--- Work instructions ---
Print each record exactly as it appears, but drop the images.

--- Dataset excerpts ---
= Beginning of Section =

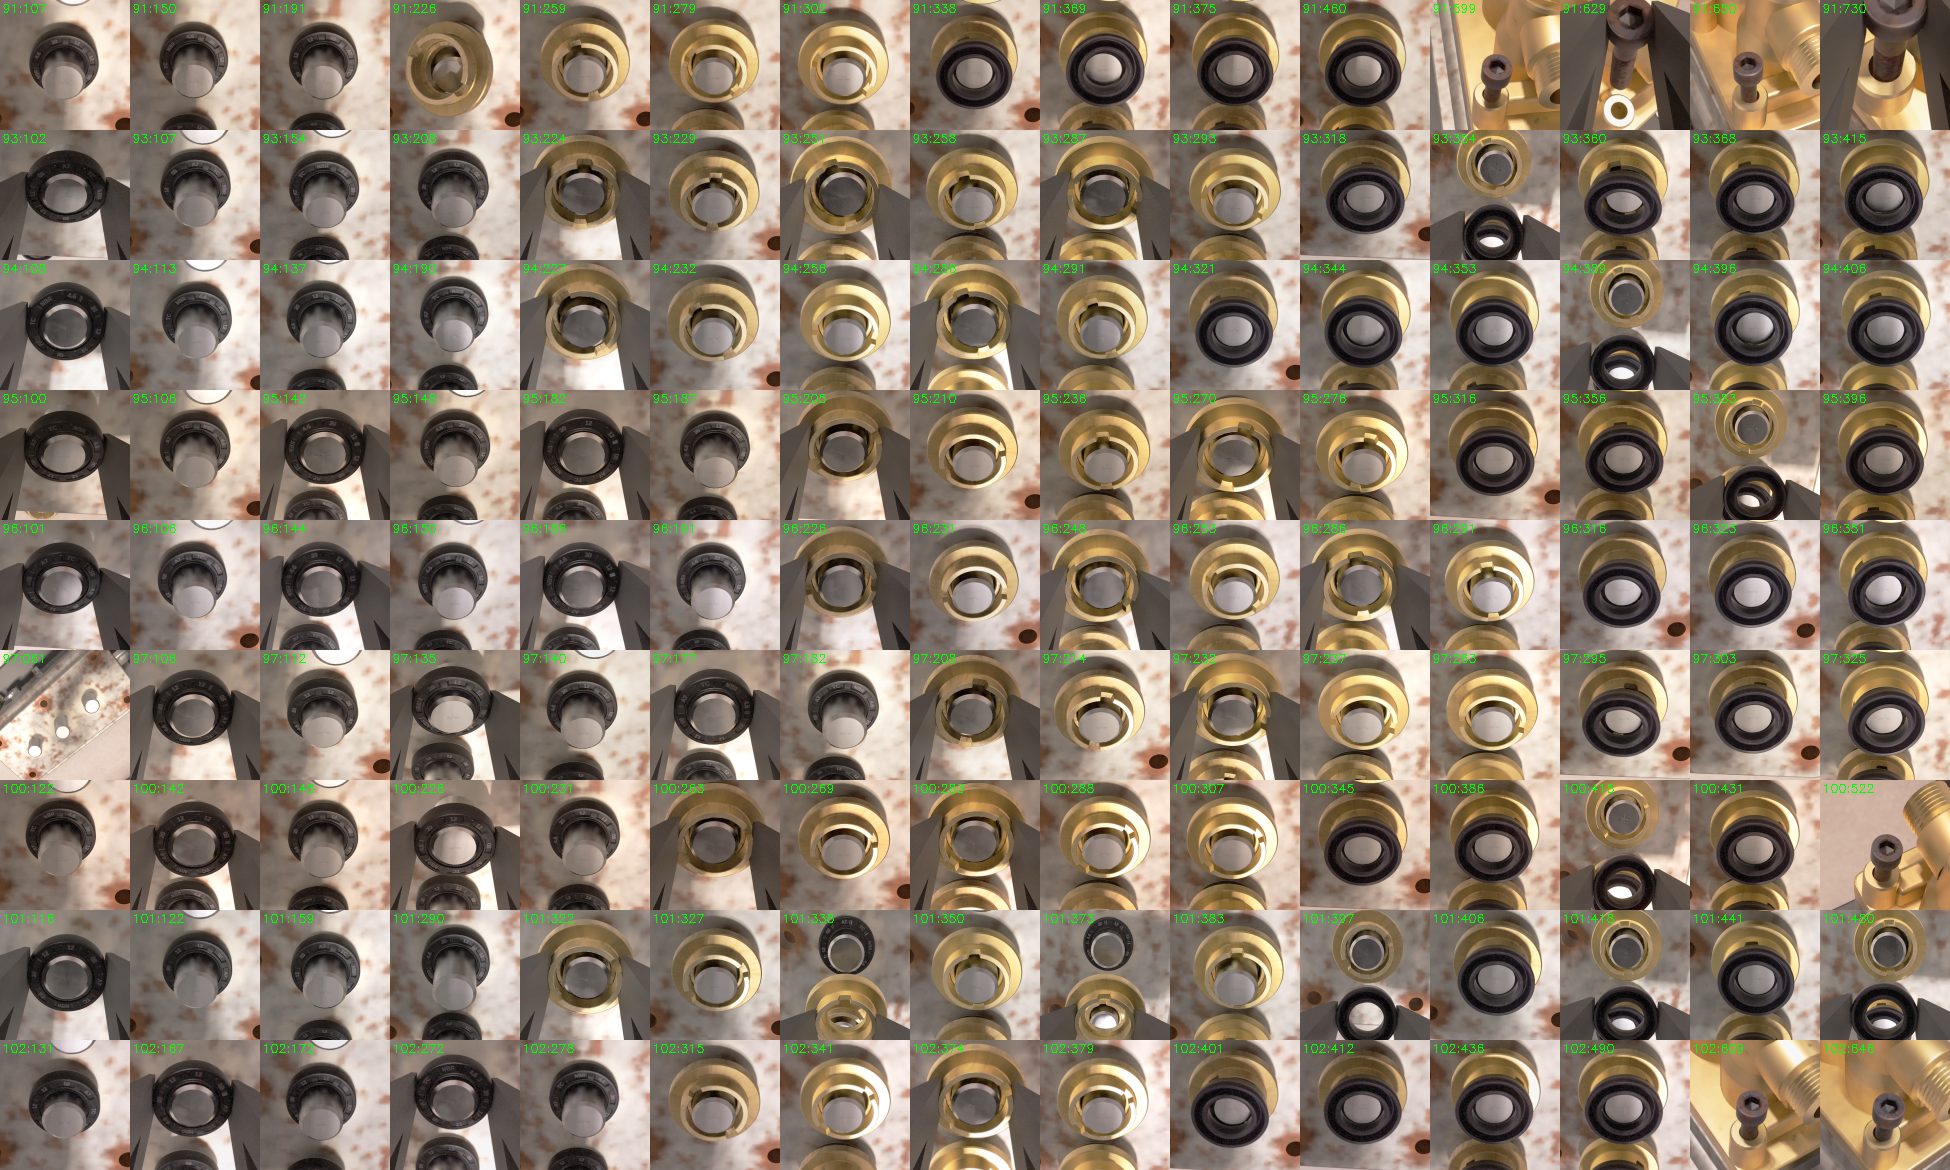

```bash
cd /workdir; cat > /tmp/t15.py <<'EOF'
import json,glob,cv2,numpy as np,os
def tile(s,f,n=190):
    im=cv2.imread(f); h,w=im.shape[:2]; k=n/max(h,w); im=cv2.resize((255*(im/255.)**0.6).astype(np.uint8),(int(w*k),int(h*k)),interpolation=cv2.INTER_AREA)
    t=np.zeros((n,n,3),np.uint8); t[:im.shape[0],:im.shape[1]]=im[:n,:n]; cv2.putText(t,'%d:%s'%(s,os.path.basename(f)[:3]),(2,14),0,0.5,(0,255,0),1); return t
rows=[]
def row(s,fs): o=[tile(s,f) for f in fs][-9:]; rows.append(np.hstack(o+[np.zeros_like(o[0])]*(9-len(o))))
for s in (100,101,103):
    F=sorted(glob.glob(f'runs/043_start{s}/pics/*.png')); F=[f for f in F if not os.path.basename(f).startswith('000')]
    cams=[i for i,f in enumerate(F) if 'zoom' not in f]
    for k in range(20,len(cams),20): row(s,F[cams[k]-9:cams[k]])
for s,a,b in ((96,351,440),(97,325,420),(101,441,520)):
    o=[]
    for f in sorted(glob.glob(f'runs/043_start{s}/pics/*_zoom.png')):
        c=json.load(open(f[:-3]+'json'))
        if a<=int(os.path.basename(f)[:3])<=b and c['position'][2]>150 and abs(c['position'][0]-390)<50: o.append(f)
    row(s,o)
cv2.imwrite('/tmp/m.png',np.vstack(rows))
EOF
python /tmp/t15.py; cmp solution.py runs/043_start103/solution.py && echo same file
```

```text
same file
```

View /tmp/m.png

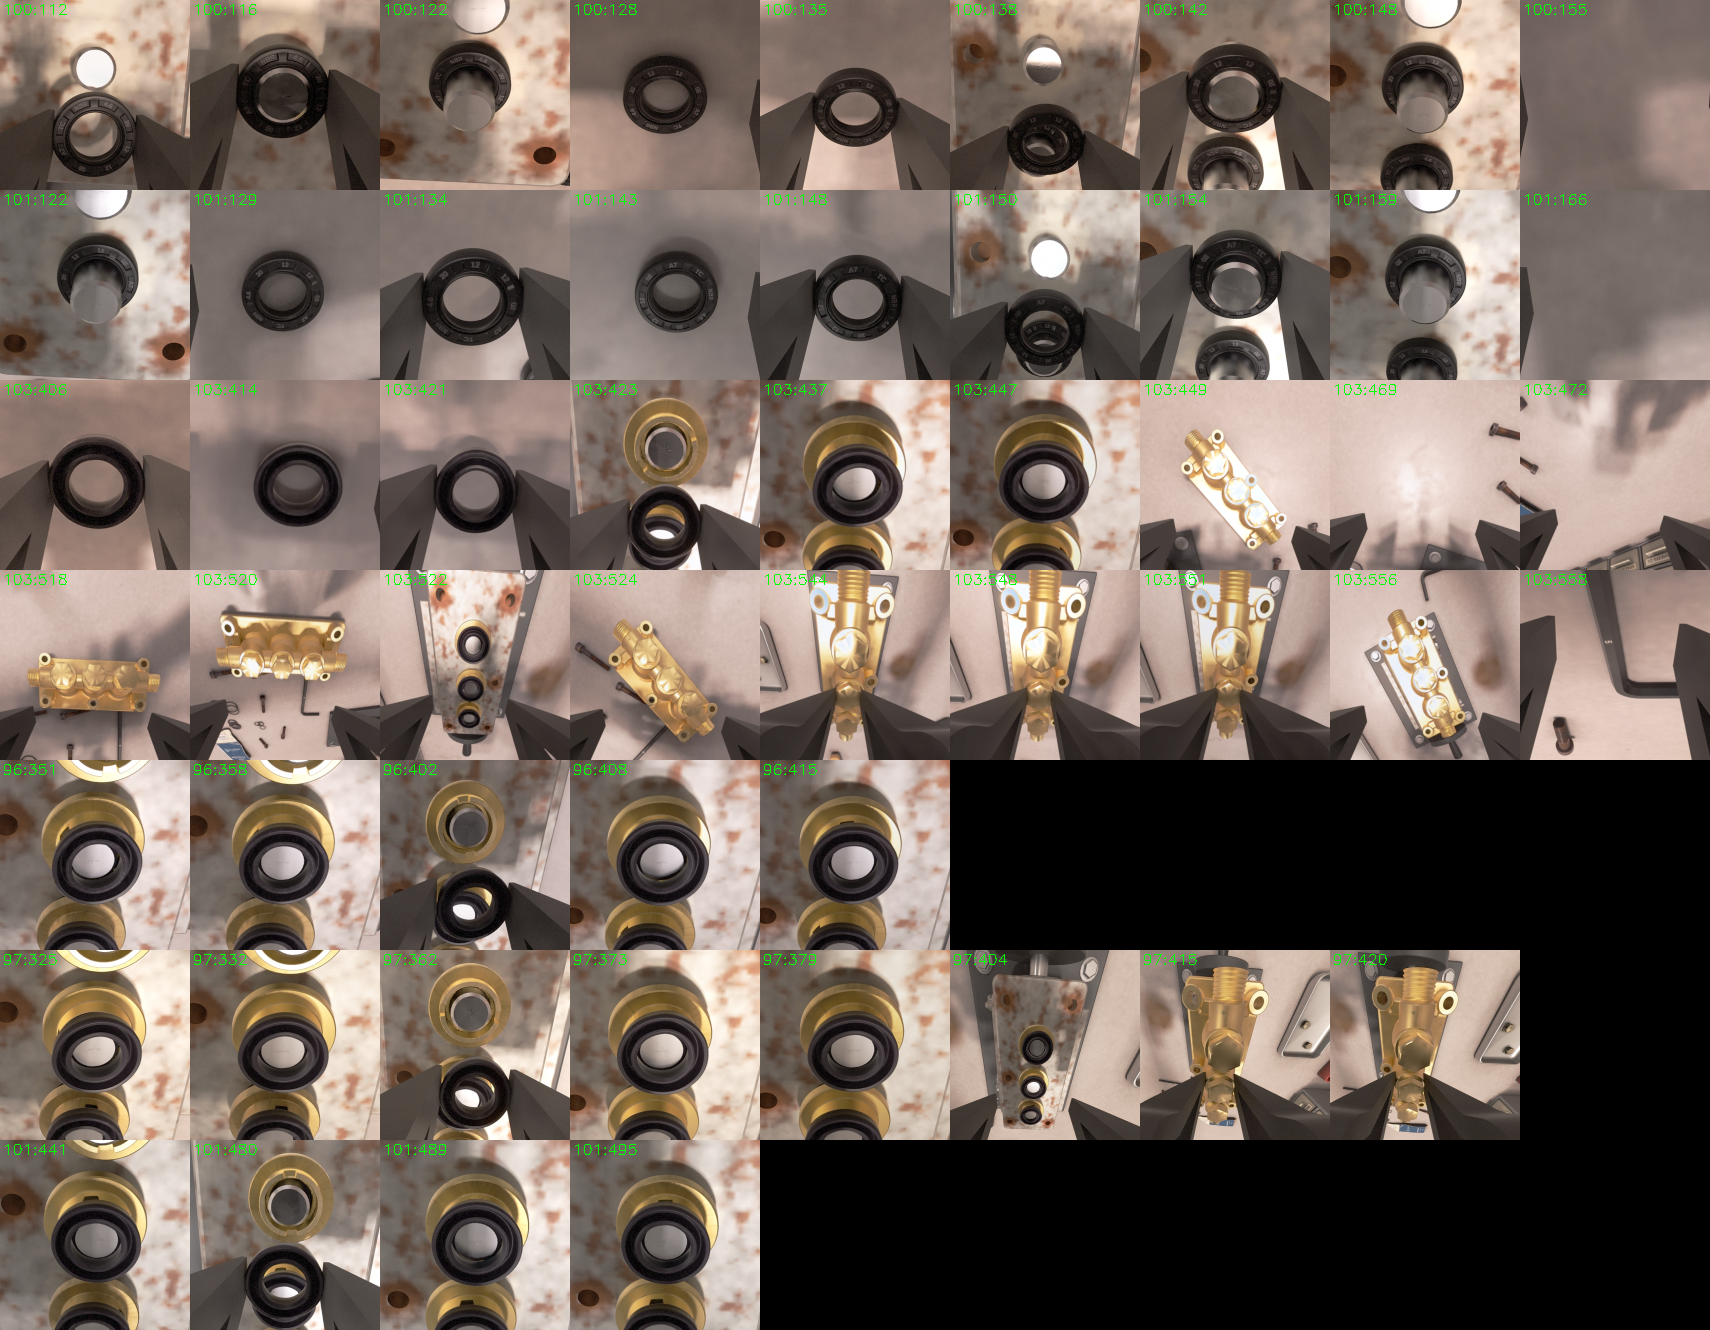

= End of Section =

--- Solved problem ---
```bash
cd /workdir; cat > /tmp/t15.py <<'EOF'
import json,glob,cv2,numpy as np,os
def tile(s,f,n=190):
    im=cv2.imread(f); h,w=im.shape[:2]; k=n/max(h,w); im=cv2.resize((255*(im/255.)**0.6).astype(np.uint8),(int(w*k),int(h*k)),interpolation=cv2.INTER_AREA)
    t=np.zeros((n,n,3),np.uint8); t[:im.shape[0],:im.shape[1]]=im[:n,:n]; cv2.putText(t,'%d:%s'%(s,os.path.basename(f)[:3]),(2,14),0,0.5,(0,255,0),1); return t
rows=[]
def row(s,fs): o=[tile(s,f) for f in fs][-9:]; rows.append(np.hstack(o+[np.zeros_like(o[0])]*(9-len(o))))
for s in (100,101,103):
    F=sorted(glob.glob(f'runs/043_start{s}/pics/*.png')); F=[f for f in F if not os.path.basename(f).startswith('000')]
    cams=[i for i,f in enumerate(F) if 'zoom' not in f]
    for k in range(20,len(cams),20): row(s,F[cams[k]-9:cams[k]])
for s,a,b in ((96,351,440),(97,325,420),(101,441,520)):
    o=[]
    for f in sorted(glob.glob(f'runs/043_start{s}/pics/*_zoom.png')):
        c=json.load(open(f[:-3]+'json'))
        if a<=int(os.path.basename(f)[:3])<=b and c['position'][2]>150 and abs(c['position'][0]-390)<50: o.append(f)
    row(s,o)
cv2.imwrite('/tmp/m.png',np.vstack(rows))
EOF
python /tmp/t15.py; cmp solution.py runs/043_start103/solution.py && echo same file
```

```text
same file
```

View /tmp/m.png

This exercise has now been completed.